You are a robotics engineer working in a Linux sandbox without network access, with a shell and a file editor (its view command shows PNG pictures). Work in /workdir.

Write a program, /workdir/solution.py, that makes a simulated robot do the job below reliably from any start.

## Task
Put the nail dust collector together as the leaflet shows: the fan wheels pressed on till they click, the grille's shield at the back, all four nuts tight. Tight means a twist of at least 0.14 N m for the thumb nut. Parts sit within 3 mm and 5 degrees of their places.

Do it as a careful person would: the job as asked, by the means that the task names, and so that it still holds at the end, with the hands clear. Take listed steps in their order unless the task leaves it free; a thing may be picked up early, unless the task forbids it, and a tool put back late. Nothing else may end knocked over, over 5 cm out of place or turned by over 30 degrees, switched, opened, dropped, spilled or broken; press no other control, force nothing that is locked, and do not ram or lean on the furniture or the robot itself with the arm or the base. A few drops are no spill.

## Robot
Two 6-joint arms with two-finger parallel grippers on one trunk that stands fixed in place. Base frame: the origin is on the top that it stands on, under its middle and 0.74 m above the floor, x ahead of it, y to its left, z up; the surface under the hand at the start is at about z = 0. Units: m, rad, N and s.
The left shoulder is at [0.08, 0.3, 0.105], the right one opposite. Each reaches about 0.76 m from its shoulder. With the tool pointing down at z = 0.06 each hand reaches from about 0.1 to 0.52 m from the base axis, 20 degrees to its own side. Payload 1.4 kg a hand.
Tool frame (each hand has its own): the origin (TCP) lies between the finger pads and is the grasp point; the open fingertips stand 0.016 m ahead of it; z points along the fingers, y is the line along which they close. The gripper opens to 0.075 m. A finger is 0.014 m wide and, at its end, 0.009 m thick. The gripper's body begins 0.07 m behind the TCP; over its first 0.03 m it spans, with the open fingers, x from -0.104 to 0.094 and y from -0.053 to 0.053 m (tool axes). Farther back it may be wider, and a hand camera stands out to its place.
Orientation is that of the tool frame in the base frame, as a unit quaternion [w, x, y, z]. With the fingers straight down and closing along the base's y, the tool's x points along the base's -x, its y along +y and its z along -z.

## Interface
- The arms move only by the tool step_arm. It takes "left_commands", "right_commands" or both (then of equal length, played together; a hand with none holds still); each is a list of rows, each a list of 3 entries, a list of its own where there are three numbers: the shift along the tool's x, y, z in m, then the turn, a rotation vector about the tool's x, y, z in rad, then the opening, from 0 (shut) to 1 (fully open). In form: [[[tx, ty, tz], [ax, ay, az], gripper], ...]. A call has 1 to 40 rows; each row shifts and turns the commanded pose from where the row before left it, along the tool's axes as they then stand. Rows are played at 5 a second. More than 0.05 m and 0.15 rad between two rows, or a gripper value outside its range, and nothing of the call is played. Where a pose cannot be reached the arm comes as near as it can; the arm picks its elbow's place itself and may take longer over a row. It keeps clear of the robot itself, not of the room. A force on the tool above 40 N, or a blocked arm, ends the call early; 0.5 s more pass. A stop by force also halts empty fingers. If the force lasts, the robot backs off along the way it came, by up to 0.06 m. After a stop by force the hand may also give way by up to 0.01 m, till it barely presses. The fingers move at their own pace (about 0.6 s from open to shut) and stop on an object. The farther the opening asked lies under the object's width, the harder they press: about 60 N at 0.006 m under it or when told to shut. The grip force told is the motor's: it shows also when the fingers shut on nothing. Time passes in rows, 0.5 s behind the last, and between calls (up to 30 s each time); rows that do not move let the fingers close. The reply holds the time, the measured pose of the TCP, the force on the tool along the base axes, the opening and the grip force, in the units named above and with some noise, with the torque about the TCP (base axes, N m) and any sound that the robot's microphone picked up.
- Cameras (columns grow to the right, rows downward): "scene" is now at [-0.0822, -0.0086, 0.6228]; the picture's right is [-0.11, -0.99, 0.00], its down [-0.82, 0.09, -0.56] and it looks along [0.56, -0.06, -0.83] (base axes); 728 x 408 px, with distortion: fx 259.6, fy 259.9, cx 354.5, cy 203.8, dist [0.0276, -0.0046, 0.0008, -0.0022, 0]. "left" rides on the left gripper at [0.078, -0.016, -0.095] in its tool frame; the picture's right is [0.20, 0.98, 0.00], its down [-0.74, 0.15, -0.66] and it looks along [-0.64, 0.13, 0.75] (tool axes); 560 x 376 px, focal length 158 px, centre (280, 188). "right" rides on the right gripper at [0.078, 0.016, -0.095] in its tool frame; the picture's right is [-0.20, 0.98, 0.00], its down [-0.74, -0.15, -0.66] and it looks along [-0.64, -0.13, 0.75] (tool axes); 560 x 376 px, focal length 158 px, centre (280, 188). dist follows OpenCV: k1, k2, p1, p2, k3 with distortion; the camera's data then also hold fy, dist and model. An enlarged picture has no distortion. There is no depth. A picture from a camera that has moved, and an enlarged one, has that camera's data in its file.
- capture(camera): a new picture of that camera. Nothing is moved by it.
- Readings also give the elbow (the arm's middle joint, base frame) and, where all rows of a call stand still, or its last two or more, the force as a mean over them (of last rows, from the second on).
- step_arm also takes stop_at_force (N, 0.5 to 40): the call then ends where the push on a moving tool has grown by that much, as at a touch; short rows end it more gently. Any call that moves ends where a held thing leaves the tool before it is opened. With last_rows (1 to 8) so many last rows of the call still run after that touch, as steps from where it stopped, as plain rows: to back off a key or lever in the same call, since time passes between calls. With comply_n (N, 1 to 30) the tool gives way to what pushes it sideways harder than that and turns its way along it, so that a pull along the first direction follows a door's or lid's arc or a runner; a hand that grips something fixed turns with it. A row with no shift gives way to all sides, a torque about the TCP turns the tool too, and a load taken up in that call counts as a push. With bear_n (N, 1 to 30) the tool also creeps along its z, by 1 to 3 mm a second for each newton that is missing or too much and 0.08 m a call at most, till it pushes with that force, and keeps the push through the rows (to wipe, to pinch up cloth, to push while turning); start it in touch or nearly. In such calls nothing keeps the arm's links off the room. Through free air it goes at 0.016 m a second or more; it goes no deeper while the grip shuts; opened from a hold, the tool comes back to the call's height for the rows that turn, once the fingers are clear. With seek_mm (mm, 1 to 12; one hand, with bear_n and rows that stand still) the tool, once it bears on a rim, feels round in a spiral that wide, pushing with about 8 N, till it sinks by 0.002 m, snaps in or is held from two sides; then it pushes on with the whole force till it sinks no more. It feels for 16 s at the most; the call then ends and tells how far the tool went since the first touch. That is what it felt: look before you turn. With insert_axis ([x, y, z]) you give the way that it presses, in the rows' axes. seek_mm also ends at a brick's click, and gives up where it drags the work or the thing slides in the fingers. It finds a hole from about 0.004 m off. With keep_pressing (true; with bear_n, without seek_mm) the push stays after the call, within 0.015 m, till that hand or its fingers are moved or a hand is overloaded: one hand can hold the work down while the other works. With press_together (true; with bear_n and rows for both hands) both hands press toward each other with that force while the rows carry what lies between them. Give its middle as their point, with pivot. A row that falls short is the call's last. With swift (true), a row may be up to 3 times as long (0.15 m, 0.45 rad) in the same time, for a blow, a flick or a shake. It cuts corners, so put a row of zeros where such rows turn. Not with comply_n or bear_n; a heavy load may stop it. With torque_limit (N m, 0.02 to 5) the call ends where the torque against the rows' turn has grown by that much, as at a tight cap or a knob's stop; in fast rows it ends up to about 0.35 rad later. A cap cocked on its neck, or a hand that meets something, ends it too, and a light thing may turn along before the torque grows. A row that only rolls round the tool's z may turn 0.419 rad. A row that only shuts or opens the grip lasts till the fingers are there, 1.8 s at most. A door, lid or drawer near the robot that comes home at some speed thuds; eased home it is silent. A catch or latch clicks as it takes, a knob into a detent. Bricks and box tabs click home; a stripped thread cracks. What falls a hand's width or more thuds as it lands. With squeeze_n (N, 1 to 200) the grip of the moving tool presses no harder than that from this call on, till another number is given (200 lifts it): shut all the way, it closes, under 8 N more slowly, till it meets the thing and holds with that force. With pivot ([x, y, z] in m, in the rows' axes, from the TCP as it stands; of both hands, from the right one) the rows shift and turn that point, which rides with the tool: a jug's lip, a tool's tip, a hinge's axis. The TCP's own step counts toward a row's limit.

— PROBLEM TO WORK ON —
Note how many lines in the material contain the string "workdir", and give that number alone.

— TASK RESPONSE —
2